Асфальт уже начинал плавиться под ногами праздношатающейся публики, клиентов под шатром было полно. Я закурил и окинул взглядом обширный пятачок перед станцией метро, на котором провел два месяца, работая в должности уборщика. Здесь ничего не изменилось. Слева на своем привычном месте огнедышащий вагончик с вывеской «Шаурма». Рядом с ним овощной лоток, где на аккуратных ячейках выложены отборные помидоры из Турции, яблоки из Испании, киви из Новой Зеландии, апельсины из Марокко, бананы из Эквадора, клубника из Голландии, сладкие перцы из Румынии и прочие фантастически красивые овощи-фрукты. Продавщица Зина, крашеная шатенка с формами рубенсовской женщины, тебя не любила — помнишь? — ты каждый день подходил к ней с вопросом, нет ли в продаже чего-нибудь нашего, сермяжного, предположим, простой российской репы, и Зина шикала на тебя и предлагала убираться, поскольку ты, как ей казалось, отпугивал своим расхристанным видом клиентов.
Замыкали осадное каре две аккуратные пластмассовые кабинки, возле которых на низком складном стульчике сидела тетя Аня.

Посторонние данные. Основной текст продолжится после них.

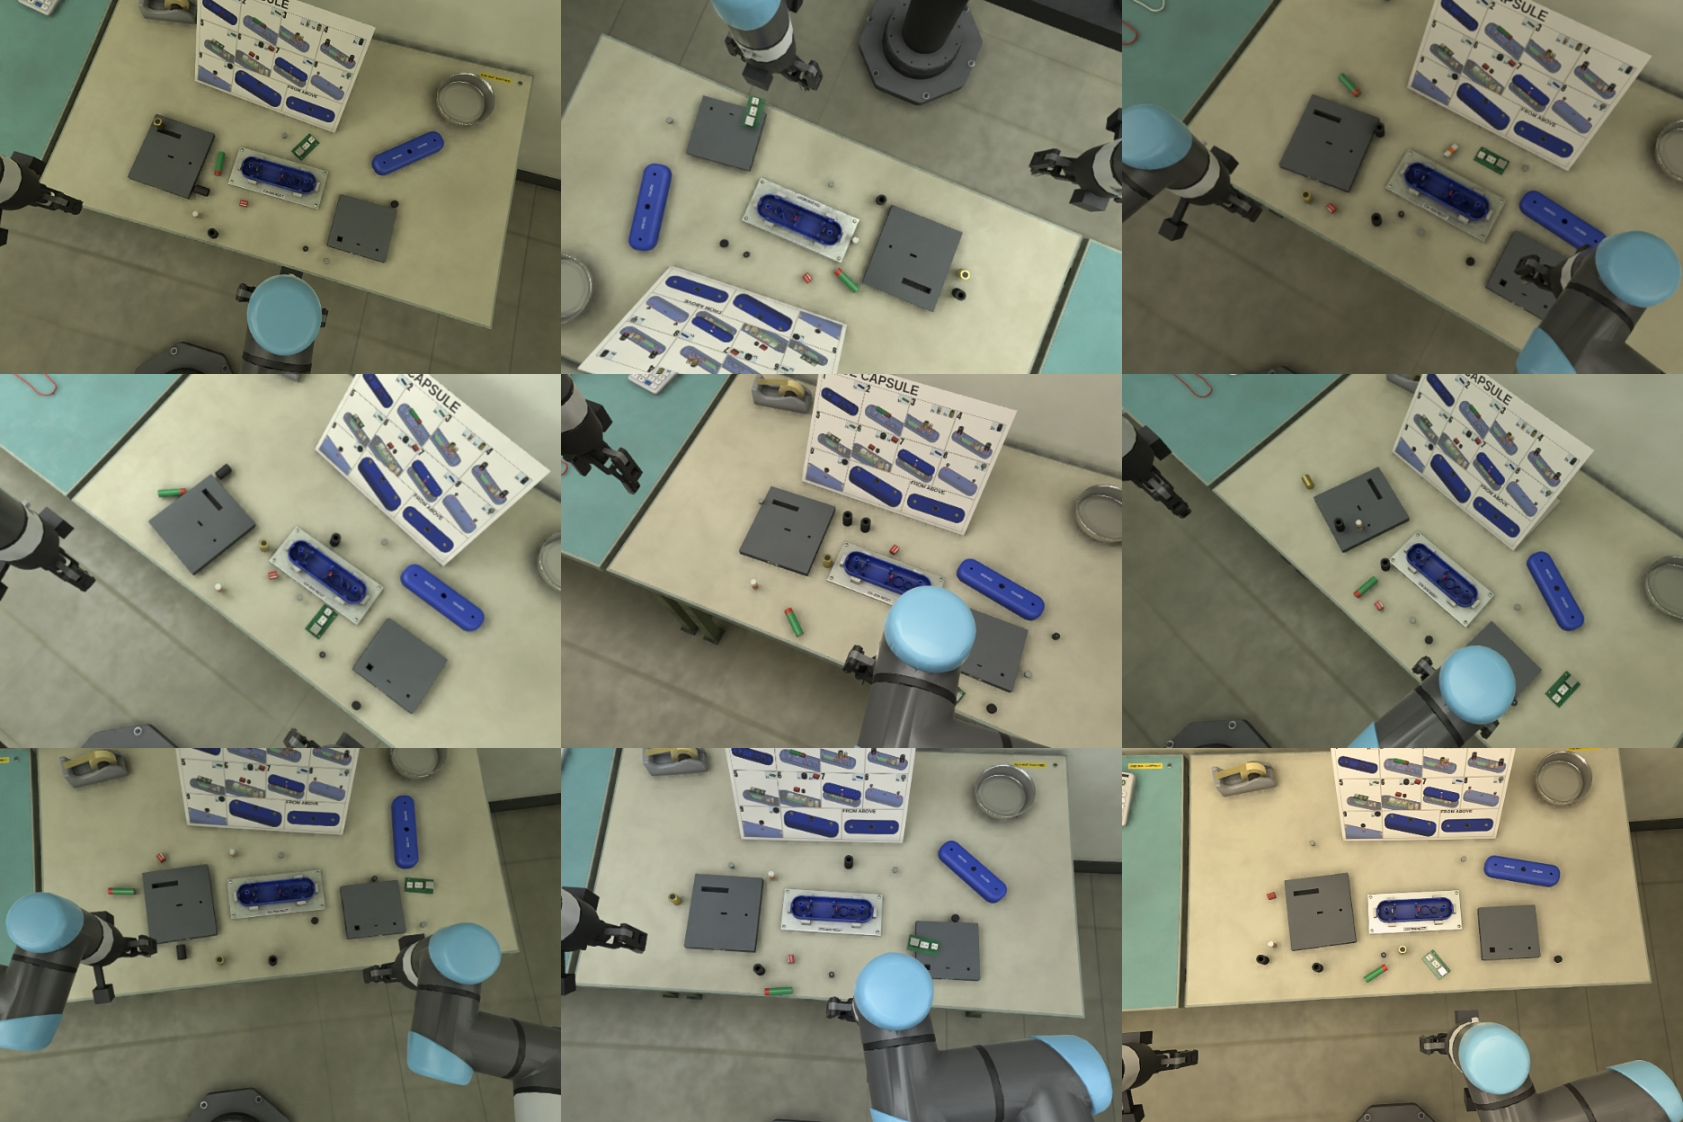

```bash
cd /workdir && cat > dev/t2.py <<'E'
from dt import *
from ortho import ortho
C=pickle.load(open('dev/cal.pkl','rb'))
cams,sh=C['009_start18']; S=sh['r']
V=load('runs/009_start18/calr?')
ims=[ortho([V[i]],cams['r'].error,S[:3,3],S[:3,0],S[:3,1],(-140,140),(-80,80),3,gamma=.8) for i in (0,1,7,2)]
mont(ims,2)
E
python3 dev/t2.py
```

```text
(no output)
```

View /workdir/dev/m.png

Она в прошлой жизни школьный библиотекарь, ее прежний облик складывается в памяти из запахов бумажной пыли, конторского клея и еще какого-то сладковатого аромата, сочившегося из распахнутой двери на втором этаже нашей школы, в левом торце коридора, рядом с учительской, перешагнул ты этот порог, наверное, классе только в четвертом, потому что лет до десяти книжек не читал вовсе, и она, в ту пору Анна Христофоровна, в ответ на твое признание тихо охнула, Обещая заняться твоим воспитанием, и выдала для начала огненно-рыжий том Майн Рида… Я хорошо могу себе представить, что за чувства ты испытал, когда, нанявшись в уличный кабак, вдруг заметил ее, сидящую на раскладном стульчике возле двух пластмассовых кабинок: ей теперь далеко за шестьдесят, но у нее по-прежнему тонко вычерченное, интеллигентное лицо, умные серые глаза и отдающие в желтизну седые волосы, взъерошенную ветром прядку которых она то и дело плавным жестом руки заправляет под платок.
Что ж поделать, Пашенька, говорила она тебе каждое утро, когда ты на некоторое время задерживался у ее голубых кабинок, на дверках которых изображены символические контуры мужской и женской фигуры; принадлежность плоского белого профиля к мужскому полу обозначена дымящейся трубкой; женского — колоколообразной юбкой. Помнишь, еще говорила: так уж устроена жизнь! — а тебя всякий раз подмывало сказать на это, что устроена она дерьмово, но ты вовремя прикусывал язык и глядел в пыльный асфальт, раздумывая о причудах этой судьбы: вот сидит перед тобой сохранившая смутный оттенок былой красоты женщина, которая когда-то дышала сладкой книжной пылью, а теперь зарабатывает на жизнь тем, что взимает плату с прохожих, которым не терпится облегчиться: мальчики направо, девочки налево — помнишь?